Because of the risk for hepatotoxicity and other risks, PROMACTA is available only through a restricted distribution program called PROMACTA Cares. Under the PROMACTA CARES Program, only prescribers, pharmacies, and patients registered with the program are able to prescribe, dispense, and receive PROMACTA. To enroll in the PROMACTA CARES Program, call 1-877-9-PROMACTA.
Warnings and Precautions:
Additional safety information regarding Risk of Hepatotoxicity: Reinitiating treatment with PROMACTA is not recommended. If the potential benefit for reinitiating PROMACTA treatment is considered to outweigh the risk for hepatotoxicity, then cautiously reintroduce PROMACTA and measure serum liver tests weekly during the dose adjustment phase.
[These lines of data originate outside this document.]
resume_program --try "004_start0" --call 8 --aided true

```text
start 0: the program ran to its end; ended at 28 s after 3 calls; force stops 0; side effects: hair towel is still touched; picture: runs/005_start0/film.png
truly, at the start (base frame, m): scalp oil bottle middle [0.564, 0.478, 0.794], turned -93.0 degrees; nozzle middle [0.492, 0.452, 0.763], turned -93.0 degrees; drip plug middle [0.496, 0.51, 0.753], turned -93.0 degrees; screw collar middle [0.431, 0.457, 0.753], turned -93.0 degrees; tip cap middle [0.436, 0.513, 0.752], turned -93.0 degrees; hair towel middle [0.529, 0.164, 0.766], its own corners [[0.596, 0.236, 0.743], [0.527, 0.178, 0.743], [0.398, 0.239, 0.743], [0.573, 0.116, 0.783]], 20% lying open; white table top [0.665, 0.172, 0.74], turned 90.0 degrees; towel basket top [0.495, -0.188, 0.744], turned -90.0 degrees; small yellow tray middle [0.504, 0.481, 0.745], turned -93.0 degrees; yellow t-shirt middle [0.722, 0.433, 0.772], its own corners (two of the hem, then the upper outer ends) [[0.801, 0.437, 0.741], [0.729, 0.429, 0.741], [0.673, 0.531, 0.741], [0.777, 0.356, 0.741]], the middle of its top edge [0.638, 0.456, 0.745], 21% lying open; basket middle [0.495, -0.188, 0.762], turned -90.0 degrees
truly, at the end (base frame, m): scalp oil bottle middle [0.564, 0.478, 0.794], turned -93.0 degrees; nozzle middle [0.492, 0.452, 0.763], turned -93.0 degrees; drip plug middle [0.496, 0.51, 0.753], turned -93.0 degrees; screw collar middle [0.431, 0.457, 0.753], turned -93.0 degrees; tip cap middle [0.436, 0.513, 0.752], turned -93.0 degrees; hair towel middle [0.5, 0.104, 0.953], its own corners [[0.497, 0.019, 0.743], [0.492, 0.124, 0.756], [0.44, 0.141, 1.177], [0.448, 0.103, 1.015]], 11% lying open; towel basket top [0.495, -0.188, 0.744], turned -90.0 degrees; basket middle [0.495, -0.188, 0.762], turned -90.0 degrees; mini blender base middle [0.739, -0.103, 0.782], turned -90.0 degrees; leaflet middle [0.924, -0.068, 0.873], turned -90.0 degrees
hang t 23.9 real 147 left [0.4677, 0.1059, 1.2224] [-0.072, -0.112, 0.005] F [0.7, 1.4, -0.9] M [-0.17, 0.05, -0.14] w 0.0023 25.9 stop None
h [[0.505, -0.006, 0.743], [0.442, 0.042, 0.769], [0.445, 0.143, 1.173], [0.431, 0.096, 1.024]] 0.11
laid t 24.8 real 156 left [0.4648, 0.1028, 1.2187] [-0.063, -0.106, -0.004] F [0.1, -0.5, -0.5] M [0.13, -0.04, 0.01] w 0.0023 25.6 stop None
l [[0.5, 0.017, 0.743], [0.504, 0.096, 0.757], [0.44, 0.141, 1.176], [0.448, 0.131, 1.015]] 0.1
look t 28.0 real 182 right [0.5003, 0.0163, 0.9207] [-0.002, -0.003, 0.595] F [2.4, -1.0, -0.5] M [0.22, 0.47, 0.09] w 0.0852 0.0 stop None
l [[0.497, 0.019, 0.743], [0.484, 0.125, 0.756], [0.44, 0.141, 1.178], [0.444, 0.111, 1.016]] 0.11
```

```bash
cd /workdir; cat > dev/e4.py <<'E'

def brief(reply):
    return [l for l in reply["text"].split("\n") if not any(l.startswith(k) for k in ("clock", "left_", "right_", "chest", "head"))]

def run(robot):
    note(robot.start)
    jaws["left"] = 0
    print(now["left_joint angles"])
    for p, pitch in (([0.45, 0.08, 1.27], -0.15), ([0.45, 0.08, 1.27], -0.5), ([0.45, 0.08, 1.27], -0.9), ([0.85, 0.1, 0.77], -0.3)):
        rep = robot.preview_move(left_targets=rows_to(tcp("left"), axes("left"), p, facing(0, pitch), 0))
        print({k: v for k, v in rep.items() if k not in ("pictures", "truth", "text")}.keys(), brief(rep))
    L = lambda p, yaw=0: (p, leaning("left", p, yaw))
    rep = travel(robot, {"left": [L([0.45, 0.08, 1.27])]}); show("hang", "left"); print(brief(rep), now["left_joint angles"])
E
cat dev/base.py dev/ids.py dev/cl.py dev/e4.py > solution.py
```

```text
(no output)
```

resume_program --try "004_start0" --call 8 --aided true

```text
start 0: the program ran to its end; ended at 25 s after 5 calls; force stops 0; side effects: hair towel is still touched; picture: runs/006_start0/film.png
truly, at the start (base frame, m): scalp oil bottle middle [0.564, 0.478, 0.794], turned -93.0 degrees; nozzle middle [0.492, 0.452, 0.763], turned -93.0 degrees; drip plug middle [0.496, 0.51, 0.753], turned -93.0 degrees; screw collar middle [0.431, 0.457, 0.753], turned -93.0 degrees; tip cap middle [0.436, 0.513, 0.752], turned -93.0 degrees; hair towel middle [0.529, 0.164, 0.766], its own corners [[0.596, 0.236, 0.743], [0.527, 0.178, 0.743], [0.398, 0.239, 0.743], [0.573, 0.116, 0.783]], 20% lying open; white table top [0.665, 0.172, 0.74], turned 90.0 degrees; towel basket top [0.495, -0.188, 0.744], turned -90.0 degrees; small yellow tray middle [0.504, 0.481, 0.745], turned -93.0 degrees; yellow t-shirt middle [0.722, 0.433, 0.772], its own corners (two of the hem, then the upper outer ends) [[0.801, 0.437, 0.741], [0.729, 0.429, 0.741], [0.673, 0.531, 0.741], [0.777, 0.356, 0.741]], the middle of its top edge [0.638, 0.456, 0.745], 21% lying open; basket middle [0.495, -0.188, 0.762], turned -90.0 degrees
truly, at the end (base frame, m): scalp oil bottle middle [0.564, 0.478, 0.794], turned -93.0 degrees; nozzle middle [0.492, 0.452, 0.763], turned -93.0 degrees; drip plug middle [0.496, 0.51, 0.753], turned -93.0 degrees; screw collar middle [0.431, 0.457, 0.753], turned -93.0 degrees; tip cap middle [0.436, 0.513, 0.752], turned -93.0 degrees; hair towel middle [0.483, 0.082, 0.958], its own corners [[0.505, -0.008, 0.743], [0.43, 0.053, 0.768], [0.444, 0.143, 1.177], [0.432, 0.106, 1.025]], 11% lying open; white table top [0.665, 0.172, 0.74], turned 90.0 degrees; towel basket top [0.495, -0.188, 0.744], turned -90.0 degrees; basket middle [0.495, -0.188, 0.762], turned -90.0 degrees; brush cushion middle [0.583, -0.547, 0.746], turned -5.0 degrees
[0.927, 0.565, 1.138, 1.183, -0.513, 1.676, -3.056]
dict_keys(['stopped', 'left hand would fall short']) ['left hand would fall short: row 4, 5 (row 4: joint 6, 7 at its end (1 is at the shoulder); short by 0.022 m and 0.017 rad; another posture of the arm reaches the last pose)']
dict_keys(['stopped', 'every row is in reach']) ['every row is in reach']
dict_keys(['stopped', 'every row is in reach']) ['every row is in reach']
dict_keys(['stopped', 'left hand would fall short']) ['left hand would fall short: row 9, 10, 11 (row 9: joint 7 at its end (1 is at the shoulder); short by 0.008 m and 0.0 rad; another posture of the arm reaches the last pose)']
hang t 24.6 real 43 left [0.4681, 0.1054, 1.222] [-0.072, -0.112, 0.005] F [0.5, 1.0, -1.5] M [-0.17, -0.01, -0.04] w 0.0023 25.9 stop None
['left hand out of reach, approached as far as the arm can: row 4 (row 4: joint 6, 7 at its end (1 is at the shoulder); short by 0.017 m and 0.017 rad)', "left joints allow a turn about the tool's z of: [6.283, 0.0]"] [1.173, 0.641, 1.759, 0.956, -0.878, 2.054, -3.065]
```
If liver test abnormalities persist, worsen or recur, then permanently discontinue PROMACTA. Exercise caution when administering PROMACTA to patients with hepatic disease. Use a lower starting dose of PROMACTA in patients with moderate to severe hepatic disease and monitor closely.
Bone Marrow Reticulin Formation and Risk for Bone Marrow Fibrosis: PROMACTA is a thrombopoietin (TPO) receptor agonist and TPO receptor agonists increase the risk for development or progression of reticulin fibers within the bone marrow. Prior to initiation of PROMACTA, examine the peripheral blood smear closely to establish a baseline level of cellular morphologic abnormalities. Following identification of a stable dose of PROMACTA, perform CBC with WBC differential monthly. If the patient develops new or worsening morphological abnormalities or cytopenia(s), discontinue treatment with PROMACTA and consider a bone marrow biopsy, including staining for fibrosis.